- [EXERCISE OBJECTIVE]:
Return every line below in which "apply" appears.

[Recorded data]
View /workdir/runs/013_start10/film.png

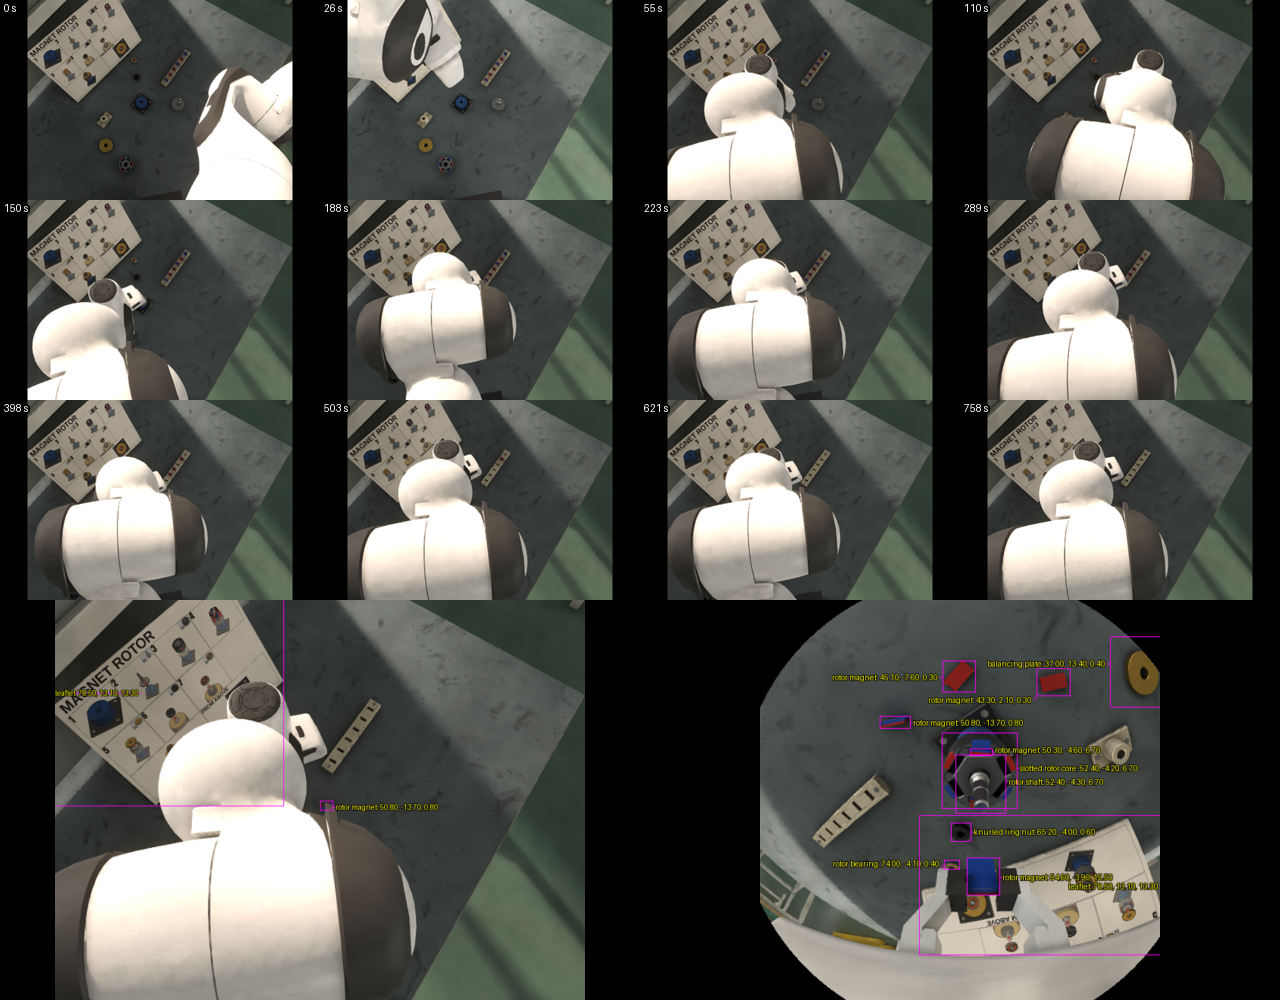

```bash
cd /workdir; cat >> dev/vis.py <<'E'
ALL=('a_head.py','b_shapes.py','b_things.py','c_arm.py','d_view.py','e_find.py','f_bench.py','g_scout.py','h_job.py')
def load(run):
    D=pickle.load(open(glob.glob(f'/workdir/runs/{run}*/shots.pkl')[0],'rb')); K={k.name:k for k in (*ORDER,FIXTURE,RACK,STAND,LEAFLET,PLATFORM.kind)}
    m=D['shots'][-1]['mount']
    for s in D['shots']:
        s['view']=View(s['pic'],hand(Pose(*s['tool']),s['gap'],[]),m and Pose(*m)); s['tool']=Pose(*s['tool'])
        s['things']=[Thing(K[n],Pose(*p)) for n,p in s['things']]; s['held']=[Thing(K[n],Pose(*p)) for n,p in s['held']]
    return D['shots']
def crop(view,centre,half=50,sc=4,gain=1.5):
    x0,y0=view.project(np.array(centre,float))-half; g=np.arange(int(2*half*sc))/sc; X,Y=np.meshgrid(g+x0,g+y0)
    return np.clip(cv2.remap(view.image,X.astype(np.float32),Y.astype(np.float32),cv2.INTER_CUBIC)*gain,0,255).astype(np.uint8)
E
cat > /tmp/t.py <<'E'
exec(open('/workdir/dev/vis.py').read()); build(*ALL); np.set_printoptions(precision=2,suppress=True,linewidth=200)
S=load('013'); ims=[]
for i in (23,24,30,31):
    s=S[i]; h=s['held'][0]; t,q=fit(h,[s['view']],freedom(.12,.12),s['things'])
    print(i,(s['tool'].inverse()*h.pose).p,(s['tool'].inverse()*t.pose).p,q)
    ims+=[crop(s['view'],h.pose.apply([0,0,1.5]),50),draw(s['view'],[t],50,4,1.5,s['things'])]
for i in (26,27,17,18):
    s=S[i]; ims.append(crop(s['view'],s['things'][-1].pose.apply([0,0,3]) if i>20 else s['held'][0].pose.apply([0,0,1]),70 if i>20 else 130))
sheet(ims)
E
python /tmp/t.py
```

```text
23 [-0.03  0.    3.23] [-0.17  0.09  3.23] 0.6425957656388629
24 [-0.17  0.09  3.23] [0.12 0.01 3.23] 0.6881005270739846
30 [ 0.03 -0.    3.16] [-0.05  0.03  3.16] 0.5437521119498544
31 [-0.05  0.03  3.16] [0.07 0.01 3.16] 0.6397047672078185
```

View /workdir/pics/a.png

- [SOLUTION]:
    ims+=[crop(s['view'],h.pose.apply([0,0,1.5]),50),draw(s['view'],[t],50,4,1.5,s['things'])]
    s=S[i]; ims.append(crop(s['view'],s['things'][-1].pose.apply([0,0,3]) if i>20 else s['held'][0].pose.apply([0,0,1]),70 if i>20 else 130))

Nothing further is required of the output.